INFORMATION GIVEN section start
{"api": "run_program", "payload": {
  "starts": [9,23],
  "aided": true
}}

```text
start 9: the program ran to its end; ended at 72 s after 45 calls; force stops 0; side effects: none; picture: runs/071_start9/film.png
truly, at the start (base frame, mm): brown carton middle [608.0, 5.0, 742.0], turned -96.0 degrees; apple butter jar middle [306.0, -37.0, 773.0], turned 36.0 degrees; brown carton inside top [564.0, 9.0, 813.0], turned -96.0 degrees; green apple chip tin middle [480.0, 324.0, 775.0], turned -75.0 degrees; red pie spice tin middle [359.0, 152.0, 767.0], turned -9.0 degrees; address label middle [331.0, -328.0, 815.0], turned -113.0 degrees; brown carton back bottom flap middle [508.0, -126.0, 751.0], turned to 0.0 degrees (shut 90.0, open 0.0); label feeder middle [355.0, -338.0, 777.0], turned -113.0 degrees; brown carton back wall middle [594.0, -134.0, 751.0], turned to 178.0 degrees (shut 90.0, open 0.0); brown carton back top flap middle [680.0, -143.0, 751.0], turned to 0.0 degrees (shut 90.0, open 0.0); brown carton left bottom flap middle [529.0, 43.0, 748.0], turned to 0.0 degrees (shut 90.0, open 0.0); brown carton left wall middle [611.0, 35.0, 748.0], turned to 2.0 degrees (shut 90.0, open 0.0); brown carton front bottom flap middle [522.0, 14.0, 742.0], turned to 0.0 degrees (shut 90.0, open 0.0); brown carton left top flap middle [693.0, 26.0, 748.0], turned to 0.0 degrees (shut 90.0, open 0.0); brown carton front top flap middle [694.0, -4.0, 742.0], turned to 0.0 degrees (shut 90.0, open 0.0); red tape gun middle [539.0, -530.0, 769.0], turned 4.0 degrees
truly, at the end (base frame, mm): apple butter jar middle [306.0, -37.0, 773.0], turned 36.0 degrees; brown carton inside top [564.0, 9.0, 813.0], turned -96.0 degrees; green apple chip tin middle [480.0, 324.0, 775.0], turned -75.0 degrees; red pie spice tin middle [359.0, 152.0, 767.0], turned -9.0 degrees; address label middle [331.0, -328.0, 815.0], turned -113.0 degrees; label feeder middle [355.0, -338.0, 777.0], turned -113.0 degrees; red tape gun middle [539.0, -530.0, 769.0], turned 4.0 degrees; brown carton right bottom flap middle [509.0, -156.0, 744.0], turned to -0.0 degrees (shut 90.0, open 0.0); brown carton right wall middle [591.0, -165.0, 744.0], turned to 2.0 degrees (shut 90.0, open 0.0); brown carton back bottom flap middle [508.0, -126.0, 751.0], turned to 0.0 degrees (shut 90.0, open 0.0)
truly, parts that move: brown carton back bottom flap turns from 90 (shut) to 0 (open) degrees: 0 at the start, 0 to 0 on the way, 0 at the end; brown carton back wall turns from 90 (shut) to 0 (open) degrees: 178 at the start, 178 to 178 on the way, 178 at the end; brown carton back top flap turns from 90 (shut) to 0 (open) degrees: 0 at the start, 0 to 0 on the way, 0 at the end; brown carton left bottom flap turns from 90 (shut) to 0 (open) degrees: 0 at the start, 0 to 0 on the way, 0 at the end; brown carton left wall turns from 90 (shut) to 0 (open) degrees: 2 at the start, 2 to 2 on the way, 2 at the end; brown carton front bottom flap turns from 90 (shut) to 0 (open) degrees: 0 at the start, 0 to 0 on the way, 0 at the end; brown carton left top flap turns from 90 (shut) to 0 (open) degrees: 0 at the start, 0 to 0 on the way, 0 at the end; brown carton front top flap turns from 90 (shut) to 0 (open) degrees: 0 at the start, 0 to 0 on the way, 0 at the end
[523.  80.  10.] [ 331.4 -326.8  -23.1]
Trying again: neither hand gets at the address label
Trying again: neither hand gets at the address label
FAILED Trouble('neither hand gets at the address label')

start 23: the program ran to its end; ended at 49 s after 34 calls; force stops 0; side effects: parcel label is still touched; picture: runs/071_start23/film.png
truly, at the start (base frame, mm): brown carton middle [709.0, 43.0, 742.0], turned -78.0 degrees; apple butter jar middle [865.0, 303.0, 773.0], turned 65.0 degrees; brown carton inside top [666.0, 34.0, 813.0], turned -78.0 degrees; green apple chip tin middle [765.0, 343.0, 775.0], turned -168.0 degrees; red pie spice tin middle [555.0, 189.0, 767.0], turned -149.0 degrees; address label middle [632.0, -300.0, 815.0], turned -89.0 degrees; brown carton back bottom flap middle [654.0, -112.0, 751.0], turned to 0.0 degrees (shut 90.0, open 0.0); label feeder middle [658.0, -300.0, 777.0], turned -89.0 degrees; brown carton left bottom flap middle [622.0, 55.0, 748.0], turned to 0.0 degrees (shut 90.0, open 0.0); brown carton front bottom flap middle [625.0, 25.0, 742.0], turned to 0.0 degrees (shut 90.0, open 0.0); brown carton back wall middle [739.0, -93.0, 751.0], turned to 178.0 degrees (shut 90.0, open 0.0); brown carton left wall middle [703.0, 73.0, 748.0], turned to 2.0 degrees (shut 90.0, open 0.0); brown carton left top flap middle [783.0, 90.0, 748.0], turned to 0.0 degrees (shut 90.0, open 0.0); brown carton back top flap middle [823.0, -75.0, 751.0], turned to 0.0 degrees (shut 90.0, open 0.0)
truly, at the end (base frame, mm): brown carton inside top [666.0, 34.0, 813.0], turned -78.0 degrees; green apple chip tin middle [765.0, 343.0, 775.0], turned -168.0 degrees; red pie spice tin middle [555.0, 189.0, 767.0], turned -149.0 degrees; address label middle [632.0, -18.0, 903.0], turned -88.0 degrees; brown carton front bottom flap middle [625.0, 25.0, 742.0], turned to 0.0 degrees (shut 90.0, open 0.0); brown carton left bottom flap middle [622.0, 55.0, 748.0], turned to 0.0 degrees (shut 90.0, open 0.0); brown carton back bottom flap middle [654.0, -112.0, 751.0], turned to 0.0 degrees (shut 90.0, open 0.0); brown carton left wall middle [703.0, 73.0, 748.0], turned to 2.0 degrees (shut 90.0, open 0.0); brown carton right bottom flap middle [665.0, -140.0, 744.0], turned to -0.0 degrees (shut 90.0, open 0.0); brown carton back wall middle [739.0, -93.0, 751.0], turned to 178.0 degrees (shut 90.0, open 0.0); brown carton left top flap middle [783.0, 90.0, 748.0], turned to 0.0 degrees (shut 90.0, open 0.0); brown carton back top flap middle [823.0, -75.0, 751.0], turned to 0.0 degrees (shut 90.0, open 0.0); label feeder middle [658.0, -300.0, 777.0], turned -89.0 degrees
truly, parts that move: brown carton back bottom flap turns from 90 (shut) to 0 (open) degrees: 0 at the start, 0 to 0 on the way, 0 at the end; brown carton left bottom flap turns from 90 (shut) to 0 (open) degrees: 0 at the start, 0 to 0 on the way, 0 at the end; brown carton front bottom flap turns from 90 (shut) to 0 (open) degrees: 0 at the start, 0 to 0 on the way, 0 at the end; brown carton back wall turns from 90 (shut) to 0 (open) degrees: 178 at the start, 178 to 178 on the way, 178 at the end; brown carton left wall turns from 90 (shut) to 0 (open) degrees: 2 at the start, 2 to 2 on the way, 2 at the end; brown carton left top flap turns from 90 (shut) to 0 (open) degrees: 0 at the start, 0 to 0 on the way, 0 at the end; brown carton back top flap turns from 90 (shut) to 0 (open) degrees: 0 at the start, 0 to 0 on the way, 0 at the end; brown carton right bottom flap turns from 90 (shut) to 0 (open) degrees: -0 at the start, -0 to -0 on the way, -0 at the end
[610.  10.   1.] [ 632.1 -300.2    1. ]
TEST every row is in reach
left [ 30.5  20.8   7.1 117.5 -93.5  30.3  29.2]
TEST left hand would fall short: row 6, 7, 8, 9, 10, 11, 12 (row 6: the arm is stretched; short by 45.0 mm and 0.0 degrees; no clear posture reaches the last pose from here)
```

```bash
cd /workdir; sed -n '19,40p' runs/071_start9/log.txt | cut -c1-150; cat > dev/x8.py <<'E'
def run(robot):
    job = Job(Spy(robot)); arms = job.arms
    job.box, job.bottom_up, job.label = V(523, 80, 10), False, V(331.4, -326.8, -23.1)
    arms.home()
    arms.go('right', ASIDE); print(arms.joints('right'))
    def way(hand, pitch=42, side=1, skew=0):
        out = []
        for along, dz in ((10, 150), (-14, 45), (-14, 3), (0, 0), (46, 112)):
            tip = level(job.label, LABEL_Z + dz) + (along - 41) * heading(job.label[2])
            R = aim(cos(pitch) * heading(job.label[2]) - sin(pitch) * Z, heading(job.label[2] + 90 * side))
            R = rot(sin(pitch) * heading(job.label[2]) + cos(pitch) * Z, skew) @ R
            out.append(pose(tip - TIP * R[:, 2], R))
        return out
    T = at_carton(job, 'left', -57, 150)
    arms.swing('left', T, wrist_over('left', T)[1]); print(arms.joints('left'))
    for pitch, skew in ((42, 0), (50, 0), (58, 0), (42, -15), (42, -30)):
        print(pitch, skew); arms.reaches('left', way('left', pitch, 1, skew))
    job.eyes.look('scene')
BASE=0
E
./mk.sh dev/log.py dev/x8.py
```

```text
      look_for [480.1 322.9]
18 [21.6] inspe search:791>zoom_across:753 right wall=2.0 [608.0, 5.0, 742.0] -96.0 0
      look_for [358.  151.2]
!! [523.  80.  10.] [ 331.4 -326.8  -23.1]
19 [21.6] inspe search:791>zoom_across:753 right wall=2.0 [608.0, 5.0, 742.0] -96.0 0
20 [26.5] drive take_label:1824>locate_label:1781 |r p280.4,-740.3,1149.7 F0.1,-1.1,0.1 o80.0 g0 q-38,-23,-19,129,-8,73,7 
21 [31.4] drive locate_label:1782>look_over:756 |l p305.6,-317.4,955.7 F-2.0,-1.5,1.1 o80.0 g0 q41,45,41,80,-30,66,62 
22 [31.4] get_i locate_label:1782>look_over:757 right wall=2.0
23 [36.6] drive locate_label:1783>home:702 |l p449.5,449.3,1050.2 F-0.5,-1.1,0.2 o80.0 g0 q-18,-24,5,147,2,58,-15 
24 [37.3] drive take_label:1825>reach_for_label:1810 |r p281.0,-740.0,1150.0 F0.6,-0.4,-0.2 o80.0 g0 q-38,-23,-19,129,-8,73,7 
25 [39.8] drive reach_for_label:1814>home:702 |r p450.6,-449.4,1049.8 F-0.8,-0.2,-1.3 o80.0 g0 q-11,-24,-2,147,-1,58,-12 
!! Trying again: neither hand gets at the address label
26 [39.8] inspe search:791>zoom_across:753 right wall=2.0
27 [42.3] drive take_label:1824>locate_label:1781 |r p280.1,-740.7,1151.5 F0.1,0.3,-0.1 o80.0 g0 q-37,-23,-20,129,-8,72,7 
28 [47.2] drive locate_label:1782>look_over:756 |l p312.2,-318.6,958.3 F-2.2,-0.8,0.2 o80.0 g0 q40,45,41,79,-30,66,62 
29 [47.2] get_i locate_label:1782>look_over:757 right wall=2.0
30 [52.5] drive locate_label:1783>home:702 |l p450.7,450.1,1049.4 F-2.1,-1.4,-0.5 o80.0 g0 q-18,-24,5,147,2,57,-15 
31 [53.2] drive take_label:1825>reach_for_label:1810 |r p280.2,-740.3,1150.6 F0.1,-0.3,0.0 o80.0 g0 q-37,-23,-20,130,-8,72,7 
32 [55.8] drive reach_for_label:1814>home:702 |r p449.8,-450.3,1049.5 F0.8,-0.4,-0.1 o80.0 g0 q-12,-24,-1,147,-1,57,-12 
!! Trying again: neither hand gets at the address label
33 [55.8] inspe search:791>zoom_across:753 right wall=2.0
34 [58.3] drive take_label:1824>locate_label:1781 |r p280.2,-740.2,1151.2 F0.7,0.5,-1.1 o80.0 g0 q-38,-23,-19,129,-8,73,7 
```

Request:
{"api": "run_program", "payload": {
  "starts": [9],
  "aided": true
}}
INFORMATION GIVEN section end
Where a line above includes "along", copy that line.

        for along, dz in ((10, 150), (-14, 45), (-14, 3), (0, 0), (46, 112)):
            tip = level(job.label, LABEL_Z + dz) + (along - 41) * heading(job.label[2])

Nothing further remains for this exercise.